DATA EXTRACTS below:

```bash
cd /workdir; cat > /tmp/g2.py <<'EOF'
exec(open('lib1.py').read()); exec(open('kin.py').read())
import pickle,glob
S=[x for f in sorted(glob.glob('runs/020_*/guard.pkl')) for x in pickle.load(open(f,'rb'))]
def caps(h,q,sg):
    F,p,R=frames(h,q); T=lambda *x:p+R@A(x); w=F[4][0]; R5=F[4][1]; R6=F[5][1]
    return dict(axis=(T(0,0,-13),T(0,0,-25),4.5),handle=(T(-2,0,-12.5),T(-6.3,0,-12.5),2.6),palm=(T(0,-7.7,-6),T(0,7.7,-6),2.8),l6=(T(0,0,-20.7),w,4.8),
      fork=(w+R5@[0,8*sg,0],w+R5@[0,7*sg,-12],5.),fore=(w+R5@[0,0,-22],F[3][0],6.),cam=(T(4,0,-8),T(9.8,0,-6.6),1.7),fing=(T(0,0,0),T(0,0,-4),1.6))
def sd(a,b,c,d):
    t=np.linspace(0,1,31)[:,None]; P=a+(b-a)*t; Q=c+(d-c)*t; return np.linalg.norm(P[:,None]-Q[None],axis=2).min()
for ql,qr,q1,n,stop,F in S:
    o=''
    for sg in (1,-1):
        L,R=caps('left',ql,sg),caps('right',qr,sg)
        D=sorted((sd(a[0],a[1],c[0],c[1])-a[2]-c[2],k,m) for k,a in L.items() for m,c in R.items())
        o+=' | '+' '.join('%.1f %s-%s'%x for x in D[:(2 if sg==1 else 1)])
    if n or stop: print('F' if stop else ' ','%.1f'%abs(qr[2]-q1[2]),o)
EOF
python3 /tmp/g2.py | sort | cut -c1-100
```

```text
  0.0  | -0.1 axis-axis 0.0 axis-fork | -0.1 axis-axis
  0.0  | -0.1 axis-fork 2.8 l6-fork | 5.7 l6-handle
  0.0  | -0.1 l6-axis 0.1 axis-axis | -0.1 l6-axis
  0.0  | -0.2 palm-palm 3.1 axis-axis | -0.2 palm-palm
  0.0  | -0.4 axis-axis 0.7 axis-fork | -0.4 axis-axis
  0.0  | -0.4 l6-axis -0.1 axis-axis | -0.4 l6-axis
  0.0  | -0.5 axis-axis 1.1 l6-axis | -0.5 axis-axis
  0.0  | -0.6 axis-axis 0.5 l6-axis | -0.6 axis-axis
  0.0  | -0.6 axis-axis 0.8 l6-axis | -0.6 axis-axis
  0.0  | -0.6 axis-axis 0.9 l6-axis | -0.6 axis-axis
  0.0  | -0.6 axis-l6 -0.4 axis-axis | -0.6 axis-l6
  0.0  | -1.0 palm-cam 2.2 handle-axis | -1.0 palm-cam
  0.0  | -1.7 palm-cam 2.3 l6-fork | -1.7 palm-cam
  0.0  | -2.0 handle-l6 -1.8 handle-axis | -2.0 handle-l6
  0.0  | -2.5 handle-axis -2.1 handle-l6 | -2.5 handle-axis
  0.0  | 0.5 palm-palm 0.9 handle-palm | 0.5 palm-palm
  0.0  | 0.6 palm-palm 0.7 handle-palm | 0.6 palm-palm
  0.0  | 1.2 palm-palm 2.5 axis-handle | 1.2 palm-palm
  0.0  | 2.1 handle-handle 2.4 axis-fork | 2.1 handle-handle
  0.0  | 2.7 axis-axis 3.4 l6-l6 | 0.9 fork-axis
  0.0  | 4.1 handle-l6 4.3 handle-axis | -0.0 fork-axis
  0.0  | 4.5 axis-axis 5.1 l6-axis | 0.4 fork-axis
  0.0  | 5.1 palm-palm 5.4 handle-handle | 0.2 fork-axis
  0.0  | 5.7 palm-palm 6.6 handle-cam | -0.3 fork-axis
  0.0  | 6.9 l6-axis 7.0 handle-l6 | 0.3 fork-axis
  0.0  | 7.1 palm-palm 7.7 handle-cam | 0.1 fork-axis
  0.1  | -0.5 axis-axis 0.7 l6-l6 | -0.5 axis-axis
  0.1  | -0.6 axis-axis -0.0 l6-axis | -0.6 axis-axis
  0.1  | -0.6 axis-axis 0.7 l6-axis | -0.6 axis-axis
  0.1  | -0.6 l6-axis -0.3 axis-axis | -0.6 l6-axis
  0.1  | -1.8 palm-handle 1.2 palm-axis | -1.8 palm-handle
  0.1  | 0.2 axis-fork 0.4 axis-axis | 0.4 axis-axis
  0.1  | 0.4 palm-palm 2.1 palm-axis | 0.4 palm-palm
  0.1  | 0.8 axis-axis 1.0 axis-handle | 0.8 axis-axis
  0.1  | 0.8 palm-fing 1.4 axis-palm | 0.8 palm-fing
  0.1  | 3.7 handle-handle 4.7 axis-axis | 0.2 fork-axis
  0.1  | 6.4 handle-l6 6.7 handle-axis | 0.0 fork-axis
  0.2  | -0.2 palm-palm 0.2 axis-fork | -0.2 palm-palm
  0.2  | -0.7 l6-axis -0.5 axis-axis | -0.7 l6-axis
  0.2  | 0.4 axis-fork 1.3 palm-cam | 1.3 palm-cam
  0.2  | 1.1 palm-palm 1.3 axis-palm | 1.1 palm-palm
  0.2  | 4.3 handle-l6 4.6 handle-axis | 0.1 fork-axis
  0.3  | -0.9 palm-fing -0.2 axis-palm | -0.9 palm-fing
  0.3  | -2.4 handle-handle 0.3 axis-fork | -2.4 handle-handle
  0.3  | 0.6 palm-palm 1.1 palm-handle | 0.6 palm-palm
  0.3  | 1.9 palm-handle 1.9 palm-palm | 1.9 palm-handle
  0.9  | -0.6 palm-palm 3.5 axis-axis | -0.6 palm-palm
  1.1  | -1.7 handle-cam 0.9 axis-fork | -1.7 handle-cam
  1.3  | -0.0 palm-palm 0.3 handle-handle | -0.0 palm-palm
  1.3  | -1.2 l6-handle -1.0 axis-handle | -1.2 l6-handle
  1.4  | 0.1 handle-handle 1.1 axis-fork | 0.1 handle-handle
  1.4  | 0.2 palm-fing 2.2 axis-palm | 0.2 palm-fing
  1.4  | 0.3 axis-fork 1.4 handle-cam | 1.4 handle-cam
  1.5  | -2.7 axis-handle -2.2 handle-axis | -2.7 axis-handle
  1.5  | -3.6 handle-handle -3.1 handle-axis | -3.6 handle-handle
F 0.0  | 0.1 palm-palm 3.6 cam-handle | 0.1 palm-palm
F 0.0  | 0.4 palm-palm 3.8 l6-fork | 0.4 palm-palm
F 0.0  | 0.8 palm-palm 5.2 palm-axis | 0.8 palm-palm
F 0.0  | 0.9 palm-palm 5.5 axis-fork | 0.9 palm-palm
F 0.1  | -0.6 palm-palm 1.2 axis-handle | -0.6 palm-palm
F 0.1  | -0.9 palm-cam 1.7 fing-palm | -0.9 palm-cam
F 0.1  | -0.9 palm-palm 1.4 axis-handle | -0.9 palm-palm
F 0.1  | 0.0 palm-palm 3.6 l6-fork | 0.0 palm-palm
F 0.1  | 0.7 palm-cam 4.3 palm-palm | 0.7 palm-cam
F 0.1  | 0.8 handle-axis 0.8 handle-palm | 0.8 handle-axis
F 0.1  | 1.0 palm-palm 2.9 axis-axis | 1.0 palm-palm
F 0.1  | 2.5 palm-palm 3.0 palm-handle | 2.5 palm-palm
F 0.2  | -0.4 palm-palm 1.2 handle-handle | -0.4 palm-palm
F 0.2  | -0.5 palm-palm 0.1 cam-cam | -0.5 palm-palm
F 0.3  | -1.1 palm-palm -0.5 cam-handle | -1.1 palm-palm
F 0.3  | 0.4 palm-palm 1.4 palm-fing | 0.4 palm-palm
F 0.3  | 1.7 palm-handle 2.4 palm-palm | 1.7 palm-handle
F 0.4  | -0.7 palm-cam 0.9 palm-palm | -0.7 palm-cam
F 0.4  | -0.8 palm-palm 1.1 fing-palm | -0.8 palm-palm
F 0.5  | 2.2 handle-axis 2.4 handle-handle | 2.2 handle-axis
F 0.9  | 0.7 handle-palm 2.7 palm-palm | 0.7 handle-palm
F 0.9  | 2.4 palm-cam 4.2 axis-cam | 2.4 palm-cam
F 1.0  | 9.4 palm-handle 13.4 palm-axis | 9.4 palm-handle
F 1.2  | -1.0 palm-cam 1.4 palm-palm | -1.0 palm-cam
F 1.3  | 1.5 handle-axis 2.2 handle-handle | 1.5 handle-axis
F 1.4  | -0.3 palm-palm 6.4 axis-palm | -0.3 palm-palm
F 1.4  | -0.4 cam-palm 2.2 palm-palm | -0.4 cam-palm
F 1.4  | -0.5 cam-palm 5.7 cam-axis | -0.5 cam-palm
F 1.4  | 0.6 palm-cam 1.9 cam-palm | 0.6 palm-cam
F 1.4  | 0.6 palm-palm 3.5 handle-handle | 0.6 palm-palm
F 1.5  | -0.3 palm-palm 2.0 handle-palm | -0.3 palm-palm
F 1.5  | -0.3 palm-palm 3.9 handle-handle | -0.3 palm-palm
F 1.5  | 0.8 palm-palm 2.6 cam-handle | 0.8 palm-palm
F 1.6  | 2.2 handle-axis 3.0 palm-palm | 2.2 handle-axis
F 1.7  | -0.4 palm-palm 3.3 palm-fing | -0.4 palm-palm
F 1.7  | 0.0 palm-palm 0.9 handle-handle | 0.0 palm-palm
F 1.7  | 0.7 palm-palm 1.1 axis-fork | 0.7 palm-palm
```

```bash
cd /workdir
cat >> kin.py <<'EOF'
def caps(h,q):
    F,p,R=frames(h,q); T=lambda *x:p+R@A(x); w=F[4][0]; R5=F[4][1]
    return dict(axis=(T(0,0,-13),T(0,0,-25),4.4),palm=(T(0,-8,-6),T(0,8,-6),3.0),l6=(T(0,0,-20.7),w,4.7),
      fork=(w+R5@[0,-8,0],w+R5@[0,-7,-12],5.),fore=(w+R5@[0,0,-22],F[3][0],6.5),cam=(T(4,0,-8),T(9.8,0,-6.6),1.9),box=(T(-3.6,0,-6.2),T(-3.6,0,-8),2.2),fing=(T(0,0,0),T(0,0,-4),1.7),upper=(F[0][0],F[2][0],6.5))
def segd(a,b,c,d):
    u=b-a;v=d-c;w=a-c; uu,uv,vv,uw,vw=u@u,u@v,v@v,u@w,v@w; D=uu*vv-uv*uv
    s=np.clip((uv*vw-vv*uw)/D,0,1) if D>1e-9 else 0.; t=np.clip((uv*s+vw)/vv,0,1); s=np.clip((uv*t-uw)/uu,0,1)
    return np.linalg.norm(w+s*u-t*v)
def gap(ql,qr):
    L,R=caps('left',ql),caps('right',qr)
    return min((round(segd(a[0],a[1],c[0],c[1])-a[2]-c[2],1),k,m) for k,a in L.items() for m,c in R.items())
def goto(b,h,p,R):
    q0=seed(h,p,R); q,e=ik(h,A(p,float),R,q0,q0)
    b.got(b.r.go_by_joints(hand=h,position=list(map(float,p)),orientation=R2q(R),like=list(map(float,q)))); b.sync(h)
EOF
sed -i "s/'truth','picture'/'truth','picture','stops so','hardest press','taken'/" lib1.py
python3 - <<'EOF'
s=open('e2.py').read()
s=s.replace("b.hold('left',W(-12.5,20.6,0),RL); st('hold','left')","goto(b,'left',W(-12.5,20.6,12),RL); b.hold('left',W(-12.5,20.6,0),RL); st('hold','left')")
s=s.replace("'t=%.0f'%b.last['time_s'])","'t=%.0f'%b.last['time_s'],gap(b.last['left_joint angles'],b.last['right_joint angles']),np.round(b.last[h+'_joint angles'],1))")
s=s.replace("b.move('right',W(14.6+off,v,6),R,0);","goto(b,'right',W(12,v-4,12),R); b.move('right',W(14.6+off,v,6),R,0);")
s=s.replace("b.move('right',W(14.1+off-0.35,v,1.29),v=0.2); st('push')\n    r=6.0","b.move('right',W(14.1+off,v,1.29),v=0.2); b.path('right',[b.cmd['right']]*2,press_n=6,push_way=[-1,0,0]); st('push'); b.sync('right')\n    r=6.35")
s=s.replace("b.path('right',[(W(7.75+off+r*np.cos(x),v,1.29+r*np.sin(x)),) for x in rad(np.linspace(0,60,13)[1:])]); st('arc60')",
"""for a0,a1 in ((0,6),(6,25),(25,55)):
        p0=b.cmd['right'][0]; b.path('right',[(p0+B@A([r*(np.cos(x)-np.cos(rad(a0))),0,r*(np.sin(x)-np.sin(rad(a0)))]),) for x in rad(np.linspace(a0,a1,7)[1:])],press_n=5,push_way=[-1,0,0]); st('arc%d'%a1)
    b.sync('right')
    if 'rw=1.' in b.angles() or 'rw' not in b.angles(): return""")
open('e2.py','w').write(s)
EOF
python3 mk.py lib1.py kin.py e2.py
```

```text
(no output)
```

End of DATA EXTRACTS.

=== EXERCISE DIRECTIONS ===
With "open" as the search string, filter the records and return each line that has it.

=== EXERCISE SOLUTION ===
exec(open('lib1.py').read()); exec(open('kin.py').read())
S=[x for f in sorted(glob.glob('runs/020_*/guard.pkl')) for x in pickle.load(open(f,'rb'))]
s=open('e2.py').read()
open('e2.py','w').write(s)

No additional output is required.